Maritime Activity Reports, Inc.

July 4, 2012

Experts appointed by the Court of Inquiry report ship's voyage data recorder out of order prior to the accident, plus other safety infringements

Not all of the Costa Concordia’s control systems were working. When the ship ran aground on 13 January off the island of Giglio, it was navigating with watertight doors open and charts that were “not approved", informs Fiorenza Sarzanini in a news report carried by the 'Corriere Della Sera'

But the most serious anomaly, according to the experts’ findings, concerns the 'black box' (Voyage Data Recorder') which had not been working since 9 January, four days before the shipwreck that cost thirty-two lives.

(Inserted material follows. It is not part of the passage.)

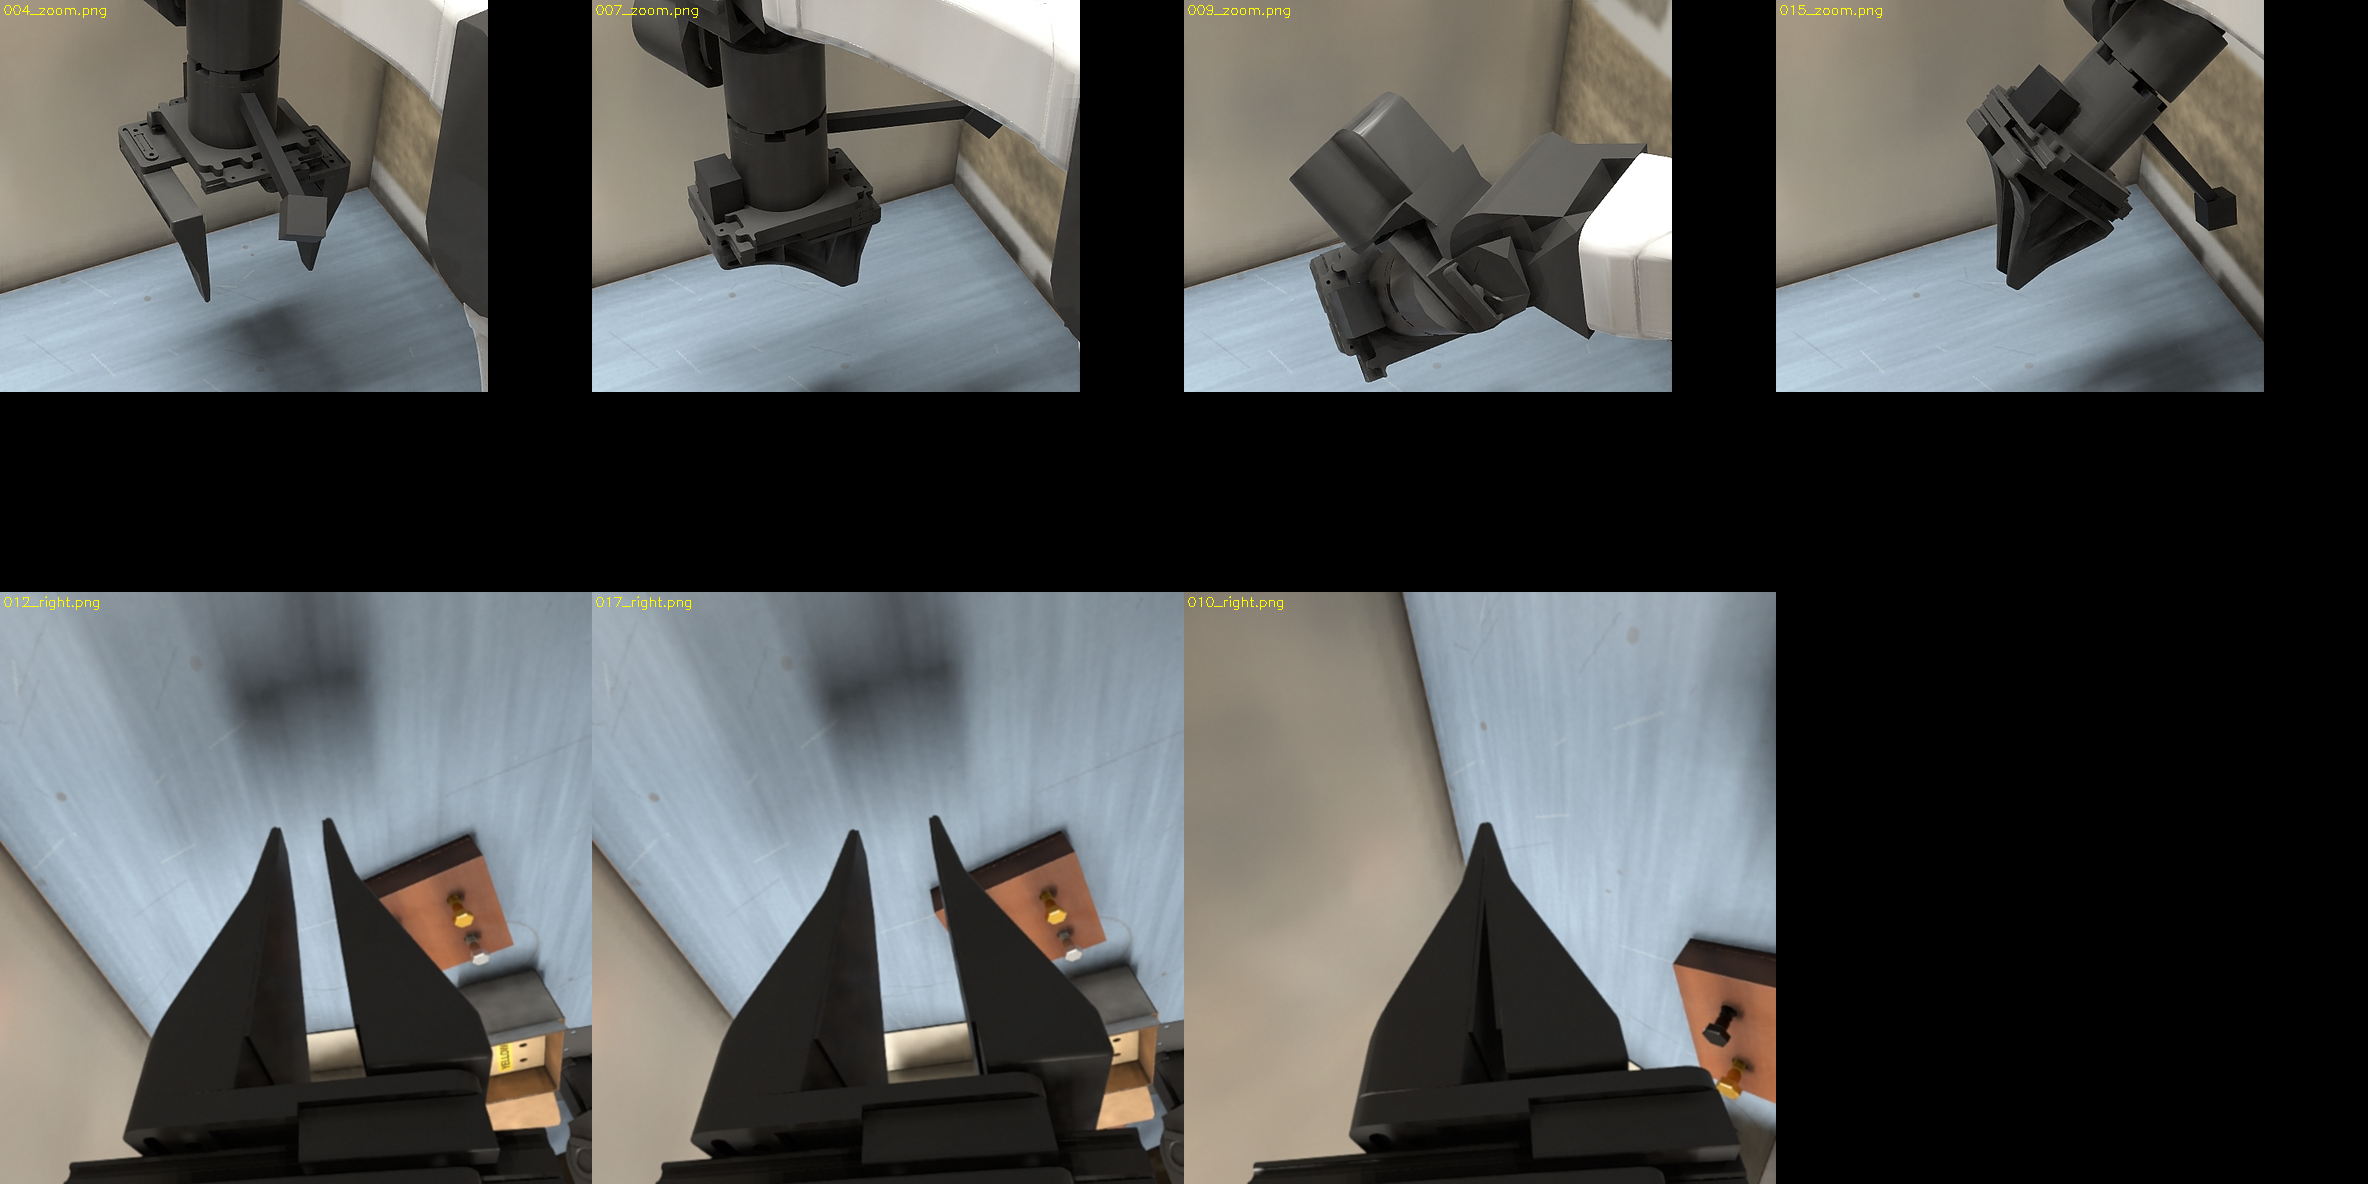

Experts appointed by the court of Grosseto put this in their report, also pointing out that they had only been able to examine data from the ship’s computer. They had to work on incomplete evidence since no data at all was recorded after 11.36 pm on 13 January. This means that most of the evacuation of the ship took place “in the dark”. They were also unsure whether data recorded on the computer, rather than on the malfunctioning 'black box', had been interferred with in some way.

Watertight doors: The ship’s officers confirm that the doors were open because, as Simone Canessa, who was on the bridge, says in his statement, “this was standard practice during navigation to make it easier for those who were working to come and go”.

Recordings from the operations rooms show that the doors were in fact left open. It is no coincidence that forty minutes after impact, Staff Captain Ciro Ambrosio ordered the watertight doors to be shut. The order could not be carried out because the switches were not working.